Commercial Real Estate Trends: Office Properties

Commercial Real Estate Trends

Commercial real estate trends, once a powerhouse investment opportunity, is facing a reckoning. This sector, comprising office spaces, retail outlets, and industrial properties, is entangled in the evolving economic conditions and changing workplace norms. Let’s delve into commercial real estate trends to see how to face the prospects of investing in this sector.

What is Commercial Real Estate?

Commercial real estate includes properties that are used for business purposes. This category is diverse and comprises:

  • Office spaces: These include skyscrapers and smaller buildings intended for occupation by businesses.
  • Retail properties: These include shopping malls, storefronts, and other spaces that host businesses that sell goods and services.
  • Industrial properties: These are spaces like warehouses and manufacturing facilities that are used for production, distribution, and storage.

Rising Interest Rates and Commercial Real Estate Trends

Recently, interest rates have gone up sharply, making it costlier for owners to buy or refinance properties. This has come after a long period of cheap debt that fueled a buying spree.

According to Green Street, a data analytics company, in the US, where interest rates started rising in March 2022, the values for institutional-quality offices have plummeted by 27%. Apartment building prices have fallen by 21%, and malls by 18%. In Europe, office prices are expected to experience a drop of over 25%, and nearly 13% in the Asia-Pacific region.

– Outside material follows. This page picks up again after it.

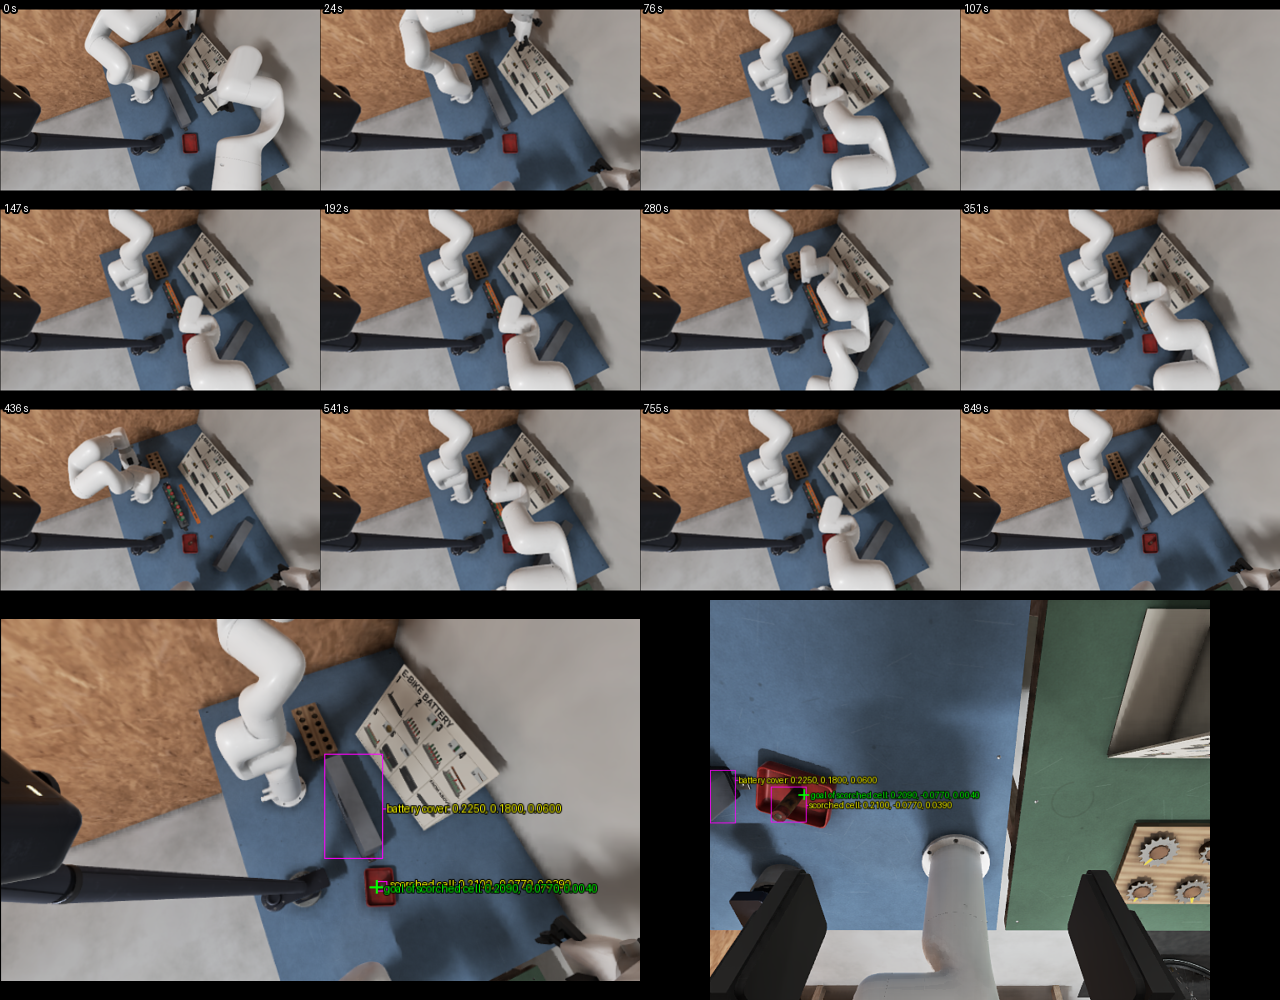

This decline is attributed to the fact that as interest rates rise, the cost of borrowing increases, which leads to a decrease in the number of transactions and the value of properties.

Changing Workplace Norms and Office Properties

The global pandemic brought about a monumental shift in the way people work. Remote working became the norm, and this has directly impacted the demand for office spaces. With a significant number of companies embracing remote or hybrid working models, office spaces, particularly in big cities like New York, London, and San Francisco, have witnessed reduced occupancy rates. For instance, a new skyscraper in Hong Kong is only a quarter leased. Such low occupancy rates are prompting some landlords to abandon their properties as they face financial strain.

Are Office Properties a Good Investment?

Given the current scenario, investing in office properties seems precarious. But, may present opportunities for some investors. This is because the best time to be brave is when others are fearful.

With high negative sentiment in the market for office buildings, have we reached the lowest point? Or, should investors wait for a further round of defaults before investing?

Major institutional owners like Blackstone, Brookfield, and Pimco have halted payments on some buildings, citing better use for their cash and resources elsewhere.

The recovery of commercial real estate values, especially for office spaces, is expected to be slow. Analysts predict that it could take up to 10 years for US office prices to recover to pre-crisis levels.

Additionally, the situation is highly dependent on geography. Different cities are impacted in varying degrees by localized conditions.

Office Investment: Allied Properties

One office property landlord for investors to watch is Allied Properties. The company is known for having high quality buildings in desirable locations in Canada’s major cities like Toronto. The company is best known for developing old warehouse space in Toronto King West neighbourhood into vibrant offices. The area is now characterised as a sought-after location for both offices and new residential buildings.

However, Allied Properties has also developed new buildings which are adding new risks to its portfolio. One such building is The Well. This building is a new development in partnership with RioCan REIT which was supposed to feature Shopify as an anchor tenant. But, since Shopify plans to work mostly remote, they decided to end their lease. This left The Well with lots of empty space.

Allied Properties is better positioned than most other large office landlords. Its relatively low leverage before the pandemic helped it survive. But there is no way for it to escape the core trends of the office market. Work from home is real and a trend that will continue. The degree to how much office employees will work from home is debated, but certainly a trend that is here to stay.

At some level, Allied Properties becomes an attractive investment again. For investors, is this when the shares are yielding 8%, 10%, 12% are more? With a current yield of 8.50%, the shares seem like fair value. But for investors looking for a deal, they should demand a greater yield over the cost of borrowing. Office market investors may get a chance for higher yields in the coming months and years.


The current state of commercial real estate is akin to shifting sands. The rise in interest rates coupled with changing workplace norms has led to a downturn in property values, particularly in the office space segment. Before considering investment in commercial real estate, it is crucial to analyze the long-term trends and understand the local market conditions. With the landscape so variable, thorough research and cautious decision-making are more important than ever.